- Interactive map of Westlink
- Coordinates: 37°41′47″N 97°27′21″W﻿ / ﻿37.69639°N 97.45583°W
- Country: United States
- State: Kansas
- County: Sedgwick
- City: Wichita
- Elevation: 1,336 ft (407 m)

Population (2016)
- • Total: 6,317
- ZIP code: 67209, 67212
- Area code: 316

= Westlink, Wichita, Kansas =

Westlink is a neighborhood in Wichita, Kansas, United States. A mixed commercial and residential area, it lies in the western part of the city.

==Geography==
Westlink is located at (37.696389, - 97.455833) at an elevation of 1336 ft. It consists of the area between 13th Street in the north, Tyler Road in the east, Maple Street in the south, and Maize Road in the west. The Amarado Estates and Northwest Village West neighborhoods lie to the north, Northwest Village lies to the northeast, Country Acres II and Country Acres lie to the east, Woodchuck lies to the southeast, Callahan and Dell lie to the south, Cambridge-Lexington lies to the southwest, West and Arlington Place lie to the west, and North Lark Lane lies to the northwest.

Cowskin Creek, a tributary of the Arkansas River, flows southeast through the southwestern part of Westlink. A small tributary of the Cowskin flows windingly south through the neighborhood, joining the creek at Maple Street.

==Economy==
Built in 1958, Westlink Shopping Center is a large strip mall located on the southwest corner of Central and Tyler Road.

==Government==
For the purposes of representation on the Wichita City Council, Westlink is in Council District 5.

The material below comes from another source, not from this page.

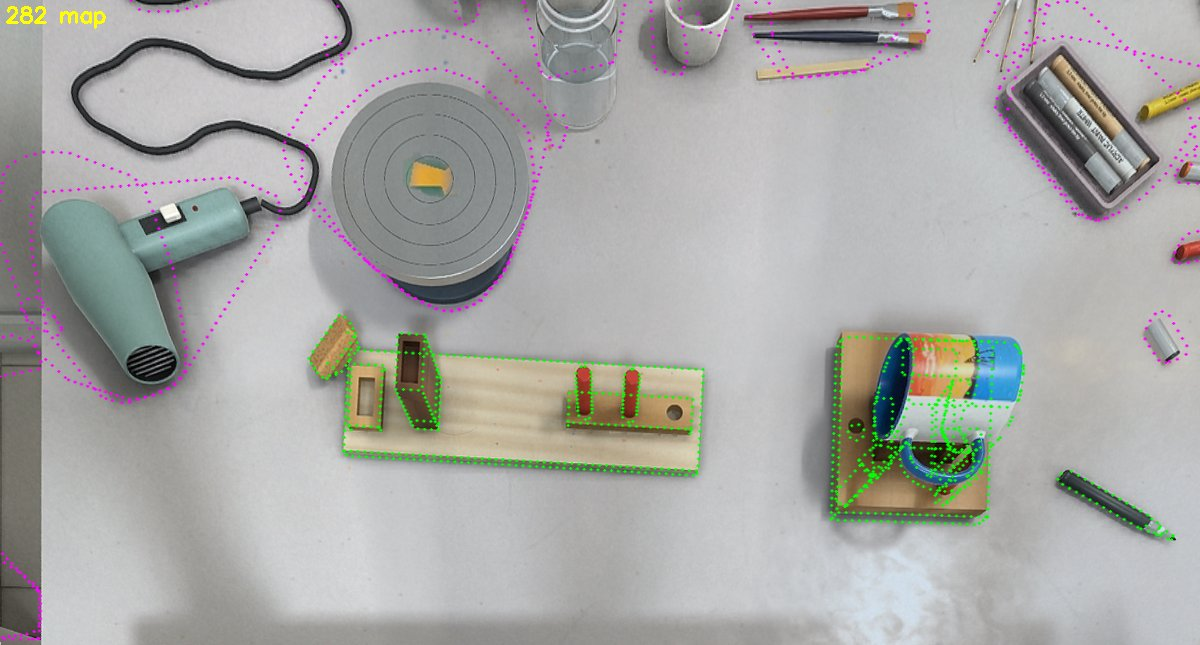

For the purposes of representation in the Kansas Legislature, the neighborhood is in the 27th district of the Kansas Senate and the 100th district of the Kansas House of Representatives.

==Education==
Wichita Public Schools operates two schools in the neighborhood:
- McCollom Elementary School
- Peterson Elementary School

In addition, the campus of Wichita Northwest High School is located immediately east of Westlink on the southeast corner of 13th Street and Tyler Road.

==Parks and recreation==
The city’s Department of Park and Recreation maintains three parks in the neighborhood. Buffalo Park spans 38.17 acres at the corner of Hardtner Avenue and Maize Road, and it includes a baseball diamond, basketball court, children’s playground, two softball diamonds, tennis courts, and a water playground. Harvest Park is a 9.34 acre neighborhood park at Provincial Lane and North Westlink Avenue with a basketball court, swimming pool, and tennis courts. Westlink Park is a small, 3.5 acre park at North Caddy Lane and West Delano Street. It includes a children’s playground and a fitness trail.

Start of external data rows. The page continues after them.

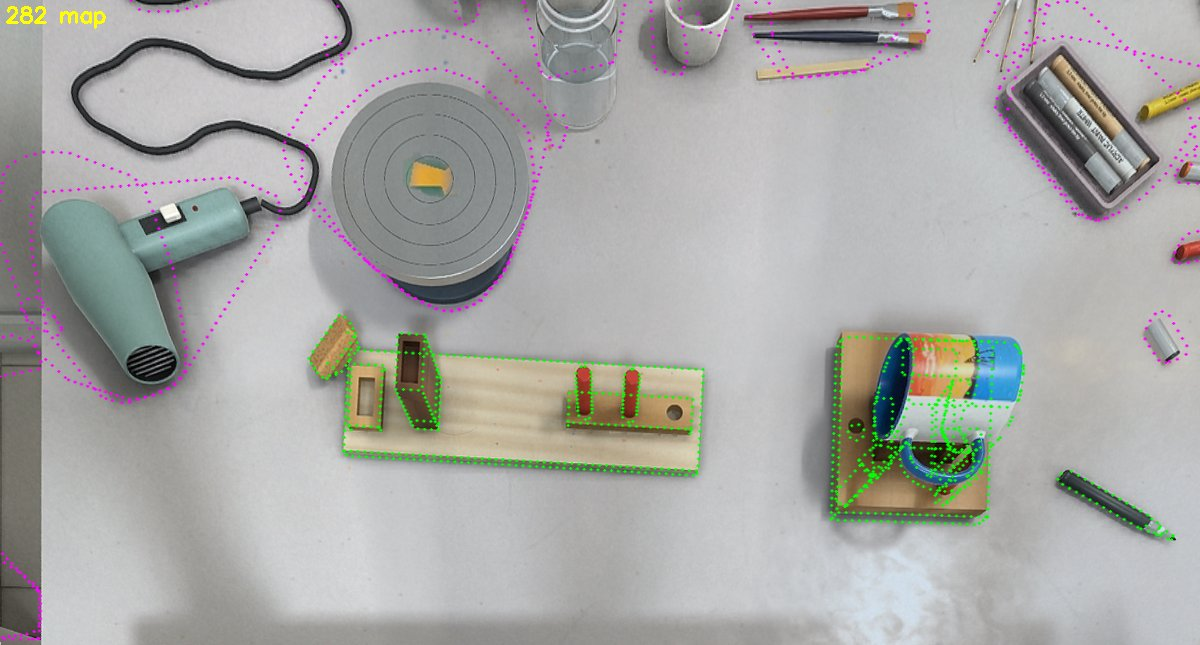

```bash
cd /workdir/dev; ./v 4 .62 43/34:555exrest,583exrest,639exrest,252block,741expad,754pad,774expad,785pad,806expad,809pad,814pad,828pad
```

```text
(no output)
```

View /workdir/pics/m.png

Opened in 1928, Rolling Hills Country Club is a private, 18-hole golf course located on the banks of Cowskin Creek in the southwestern part of the neighborhood.

==Transportation==
Central Avenue, which runs east-west, is the primary route through Westlink. Other arterial roads in the neighborhood are those that form its perimeter: 13th Street, which runs east-west, along the north side; Tyler Road, which runs north-south, along the east side; Maple Street, which runs east-west along the south side; Maize Road, which runs north-south, along the west side.

Wichita Transit offers bus service in Westlink on its 12 route.